I HAVE A HOLE ON THE SIDE OF MY FACE
by Matt Hale
I shut the door behind me and walked carefully down the darkened corridor toward the light of the living room. He was sitting on the couch with his back to me.
“I have a hole on the side of my face. Wanna see?”
He turned around before I had a chance to respond and, yup—he wasn’t kidding.

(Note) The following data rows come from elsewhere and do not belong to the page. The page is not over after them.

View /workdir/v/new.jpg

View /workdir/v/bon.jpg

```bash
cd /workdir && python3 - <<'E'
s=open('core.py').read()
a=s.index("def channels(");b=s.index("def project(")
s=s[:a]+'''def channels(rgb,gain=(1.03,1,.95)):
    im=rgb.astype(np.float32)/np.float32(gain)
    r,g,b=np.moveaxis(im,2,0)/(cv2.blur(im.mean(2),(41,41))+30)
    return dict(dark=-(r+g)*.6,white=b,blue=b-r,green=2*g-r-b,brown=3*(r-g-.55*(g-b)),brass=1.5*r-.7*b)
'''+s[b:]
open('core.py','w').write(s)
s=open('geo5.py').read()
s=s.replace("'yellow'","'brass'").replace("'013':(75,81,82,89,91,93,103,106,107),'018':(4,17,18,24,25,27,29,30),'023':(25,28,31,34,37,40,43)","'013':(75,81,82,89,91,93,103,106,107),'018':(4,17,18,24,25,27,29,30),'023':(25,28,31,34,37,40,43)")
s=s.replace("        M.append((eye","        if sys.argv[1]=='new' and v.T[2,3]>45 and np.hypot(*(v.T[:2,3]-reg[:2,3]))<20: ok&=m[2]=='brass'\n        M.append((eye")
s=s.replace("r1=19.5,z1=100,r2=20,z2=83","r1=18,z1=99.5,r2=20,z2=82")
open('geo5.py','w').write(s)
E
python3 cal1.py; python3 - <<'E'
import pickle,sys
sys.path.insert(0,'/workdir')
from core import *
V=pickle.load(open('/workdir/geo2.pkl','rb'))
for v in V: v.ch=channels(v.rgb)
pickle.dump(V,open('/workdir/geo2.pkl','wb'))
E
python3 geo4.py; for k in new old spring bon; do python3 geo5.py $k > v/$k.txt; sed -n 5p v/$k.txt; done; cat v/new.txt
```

The hole in his left cheek was about the size of a silver dollar. I could see his teeth and gums and—at first I didn’t realize what it was because, it finally occurred to me, I had never seen one from the side and it seemed so massive and misshapen—his tongue. “Hole” really was the right word, too. It wouldn’t be correct to describe it as an injury. The skin around the hole wasn’t torn or bleeding or swollen as you might expect. It also wasn’t like any of the body’s naturally occurring orifices, which tend to be reddish or puckered or, like the nostrils or the ears, act as an entrance to a sort of cavern that might eventually lead inside the body but doesn’t actually reveal anything. I felt the sudden, overwhelming urge to wrap myself up in a thick, heavy blanket. I pictured those full-body plaster casts people end up in in the movies and I wanted one.
“I’m not sure what disturbs me more,” he continued, “the fact that I have a hole on the side of my face, or that fact that it doesn’t hurt at all. Though I’d be in pain, I think I’d feel better about having a hole on the side of my face if it caused me some discomfort. That would make it a problem. To be addressed and solved. As it is, it’s merely a curiosity.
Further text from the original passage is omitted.